La vie folle d’un facteur montréalais à quelques jours des Fêtes
Plaignons ces pauvres facteurs !
D’après les dernières statistiques, les souhaits de Joyeux Noël et de Bonne Année seront de beaucoup plus nombreux cette année que par le passé.
S’il fallait faire un peu de psychologie et surtout croire à la sincérité de tous ces souhaits qu’on se fait mutuellement un fois l’an, nous pourrions conclure que les hommes deviennent meilleurs, fraternisent davantage, et que le fléau de la guerre est sur le point de disparaître de la surface de la terre. Mais ce serait un vain rêve et nous avons bien d’autre chose à faire que de nous occuper des rêves. […]
Mais revenons à nos braves facteurs.
Nous avons déjà dit dans les colonnes de notre journal qu’ils étaient, pour la plupart surchargés de besogne et que le spectacle était vraiment pénible de les voir sortir du bureau de poste, chargés comme des mulets. Va sans dire que, dans le temps de Noël, la charge doit être double, et cela pour jusqu’après les Rois.

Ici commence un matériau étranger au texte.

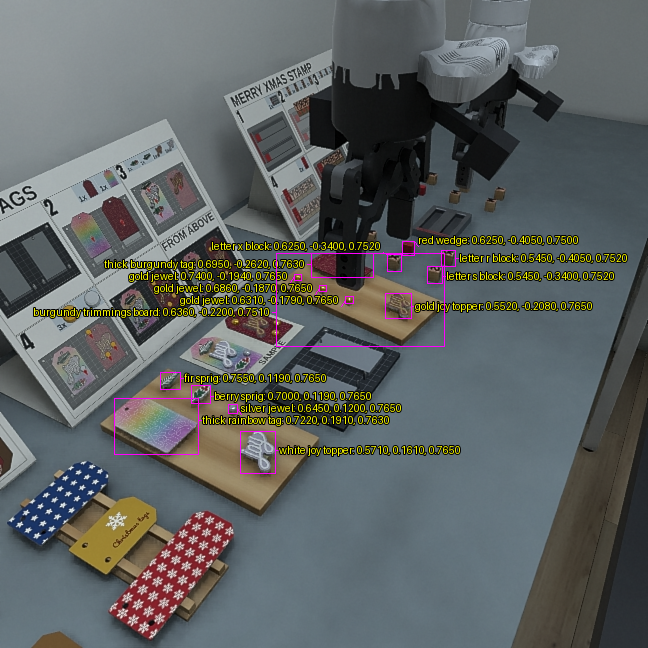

Le représentant de La Patrie a donc guetté ce matin la sortie des facteurs de l’hôtel des postes pour leur première ronde, et il a pu en aborder un à la figure franche et ouverte, et l’air assez bien portant pour croire qu’il ne se plaindrait pas pour peu de chose. Nous avons recueilli de sa bouche les quelques renseignements suivants.
Il y a cinq services par jour; trois le matin et deux l’après-midi. La plupart des malles arrivant pendant la nuit, les services du matin sont plus considérables que ceux de l’après-midi. Le premier service surtout, celui de huit heures, est parfois débordant, le lundi surtout.
Certains facteurs du centre de la ville ont eu à distribuer pendant ce premier service de 18, 20 et 21 paquets, soit de 4,500 à 5,000 lettres par jour. Cela sans compter les journaux et autres colis. On voit d’ici la charge que cela peut faire pour un seul homme. Et nous sommes réellement surpris qu’il n’y ait pas plus d’erreurs dans la distribution. Les autres services sont un peu moins considérables. On peut tout de même dire que la moyenne de lettres et colis transportée par chaque facteur par jour est de six à sept mille.
Les facteurs qui vont en dehors du centre des affaires sont parfois un peu moins chargés, mais en revanche ils ont un circuit plus long à parcourir.
Si l’on songe maintenant que pendant le temps des Fêtes de Noël et du Nouvel An, la quantité de malles est presque doublée et que le nombre de facteurs reste toujours le même, il nous est permis de croire que nos braves facteurs ne chôment pas et que même ils verraient d’un bon œil l’initiative du gouvernement qui augmenterait leur nombre.
On n’est pas des bœufs après tout.
Si la profession de facteur a des charmes par les belles journées de printemps ou d’été, il faut qu’elle en ait moins par les grands froids d’hiver quand, les doigts gourds et les oreilles au vent, il faut aller de porte en porte distribuer à chacun la bonne ou la mauvaise nouvelle.
La Patrie (Montréal), 20 décembre 1905.